Os estudos sobre o povo e dos aspectos populares surgiram, obviamente, interligados. A construção das nações modernas levou à invenção de uma natureza popular, que normalmente era encontrada no interior do país, nas pessoas sem erudição, de vida simples e não contaminadas com a agitada vida urbana. Deste modo, transformado em coletivo singular, foi fundamental para o surgimento dos estados democráticos, encarnando a alma de cada nação e a quem o governo representaria.

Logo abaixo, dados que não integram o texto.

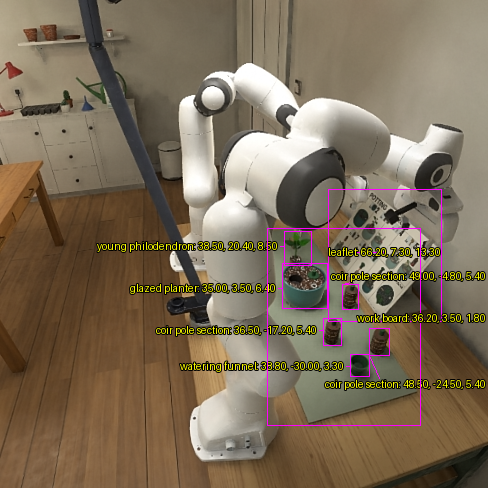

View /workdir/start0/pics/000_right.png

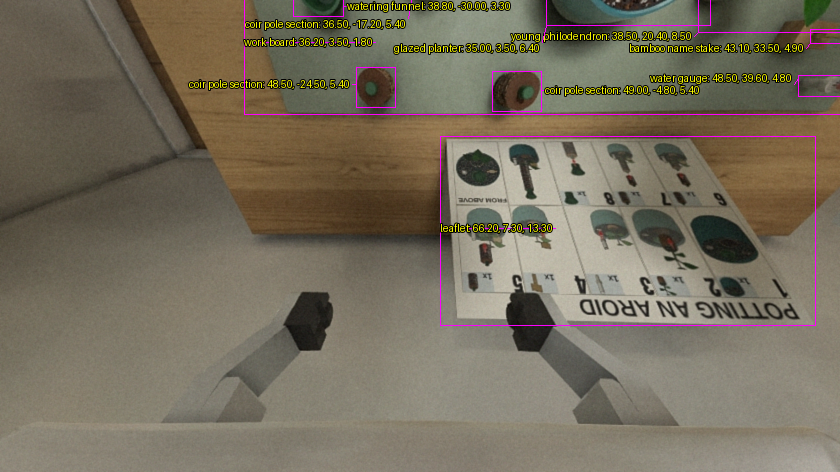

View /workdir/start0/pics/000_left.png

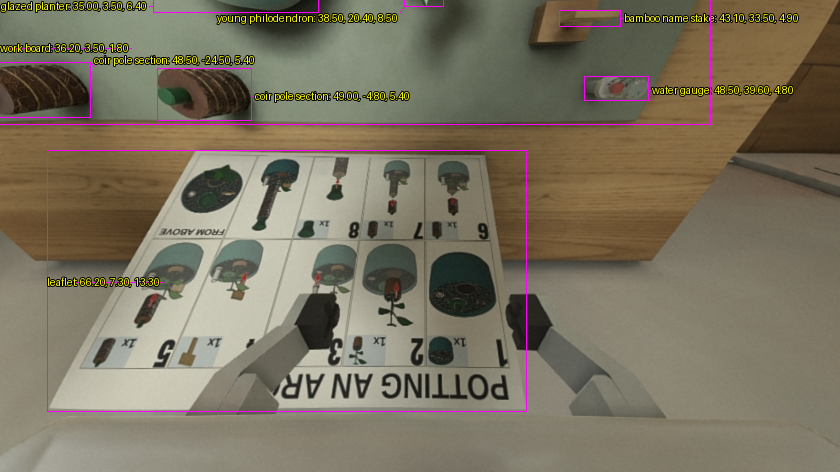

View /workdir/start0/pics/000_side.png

Esse substantivo, conjugado por regra singularmente, o povo, podia ser também um adjetivo utilizado para caracterizar uma cultura, uma religião, uma festa, um costume. Tanto de um como de outro modo, as operações que originaram tal recorte do social se tornaram invizibilizadas, como se o popular fosse realmente encontrado objetivamente.

Paralelamente, quando o tema avançou academicamente, a noção de popular passou a ser comumente evocada como o que supostamente se opõe a algo oficial, ou erudito. Tal distinção parece denotar que, tanto de um lado, quanto do outro, a cultura e a religião / religiosidade são estáticas, pertencentes a uma determinada classe de indivíduos e incomunicável (quando não vista, recorrentemente, como deformada) em relação à sua antítese.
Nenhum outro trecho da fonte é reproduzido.